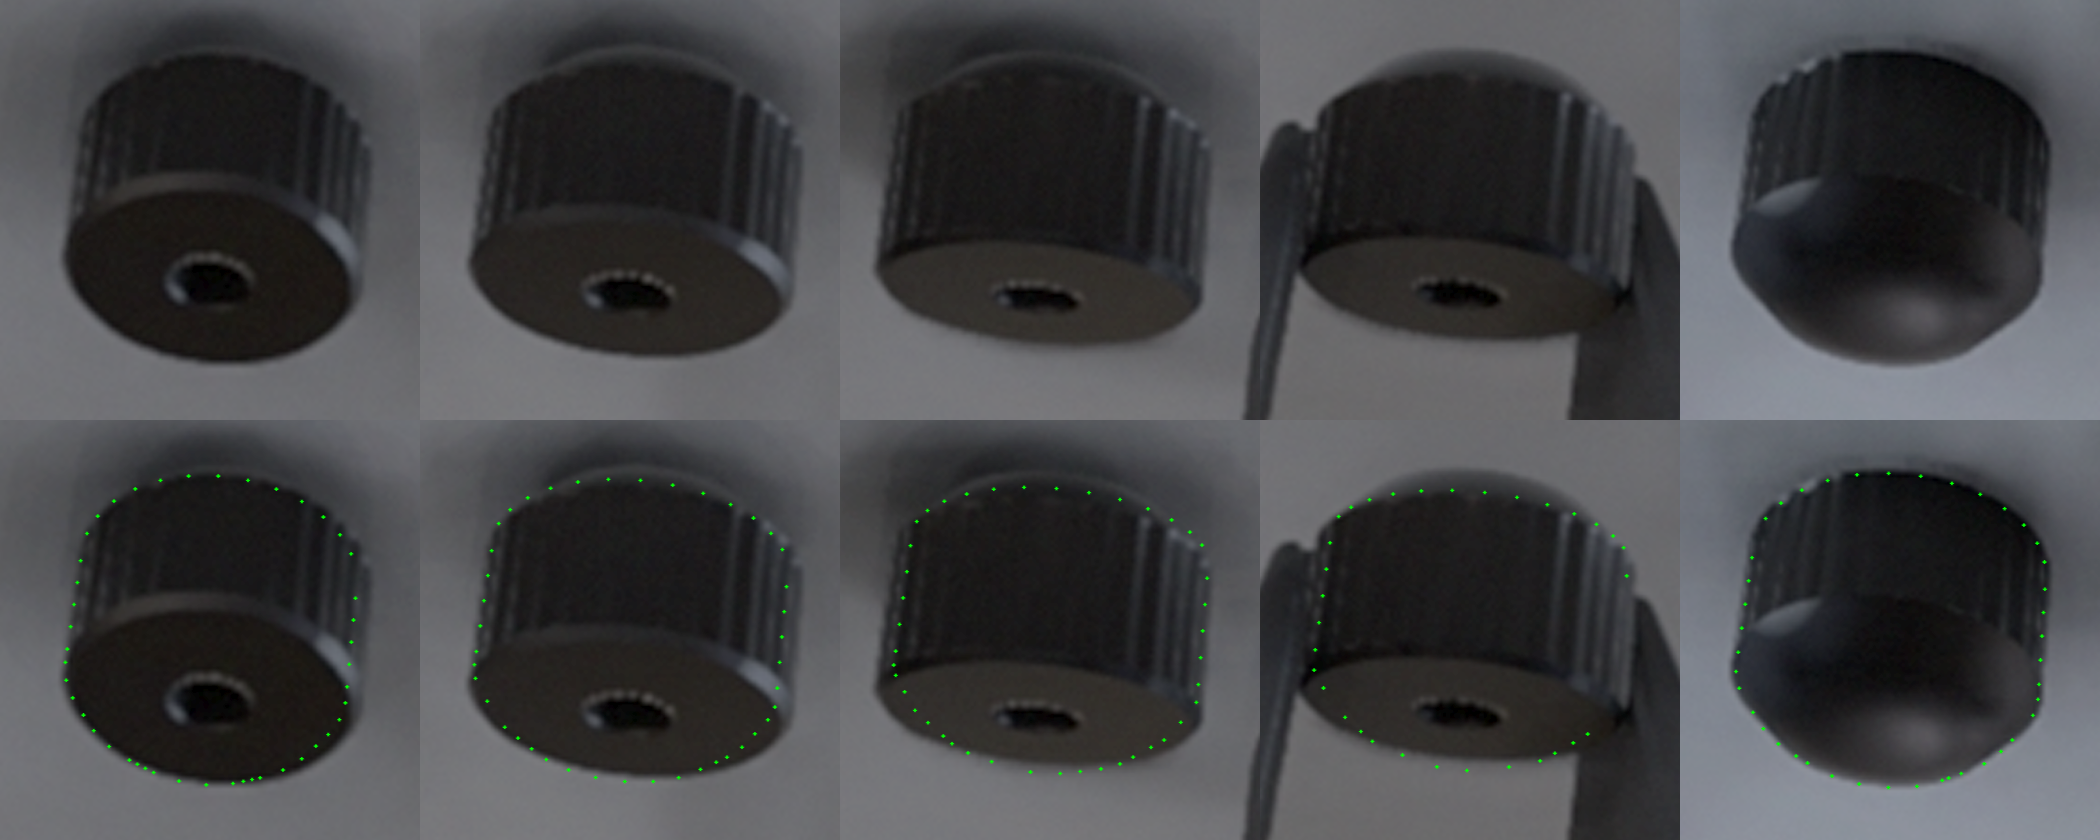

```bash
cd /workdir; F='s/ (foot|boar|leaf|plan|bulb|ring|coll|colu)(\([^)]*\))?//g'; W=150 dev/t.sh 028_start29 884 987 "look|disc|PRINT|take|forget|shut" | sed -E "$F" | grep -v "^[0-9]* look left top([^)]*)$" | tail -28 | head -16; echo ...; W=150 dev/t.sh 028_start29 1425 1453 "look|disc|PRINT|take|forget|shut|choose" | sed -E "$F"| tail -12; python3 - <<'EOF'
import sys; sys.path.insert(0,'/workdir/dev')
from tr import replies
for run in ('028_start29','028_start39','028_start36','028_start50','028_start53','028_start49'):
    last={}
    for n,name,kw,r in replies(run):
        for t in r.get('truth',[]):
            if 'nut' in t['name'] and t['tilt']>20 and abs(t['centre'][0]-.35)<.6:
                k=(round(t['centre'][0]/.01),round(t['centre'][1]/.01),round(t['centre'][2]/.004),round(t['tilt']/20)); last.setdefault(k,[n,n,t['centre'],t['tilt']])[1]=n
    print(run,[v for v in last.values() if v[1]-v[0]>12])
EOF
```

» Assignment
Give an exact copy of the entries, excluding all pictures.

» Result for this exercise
```bash
cd /workdir; F='s/ (foot|boar|leaf|plan|bulb|ring|coll|colu)(\([^)]*\))?//g'; W=150 dev/t.sh 028_start29 884 987 "look|disc|PRINT|take|forget|shut" | sed -E "$F" | grep -v "^[0-9]* look left top([^)]*)$" | tail -28 | head -16; echo ...; W=150 dev/t.sh 028_start29 1425 1453 "look|disc|PRINT|take|forget|shut|choose" | sed -E "$F"| tail -12; python3 - <<'EOF'
import sys; sys.path.insert(0,'/workdir/dev')
from tr import replies
for run in ('028_start29','028_start39','028_start36','028_start50','028_start53','028_start49'):
    last={}
    for n,name,kw,r in replies(run):
        for t in r.get('truth',[]):
            if 'nut' in t['name'] and t['tilt']>20 and abs(t['centre'][0]-.35)<.6:
                k=(round(t['centre'][0]/.01),round(t['centre'][1]/.01),round(t['centre'][2]/.004),round(t['tilt']/20)); last.setdefault(k,[n,n,t['centre'],t['tilt']])[1]=n
    print(run,[v for v in last.values() if v[1]-v[0]>12])
EOF
```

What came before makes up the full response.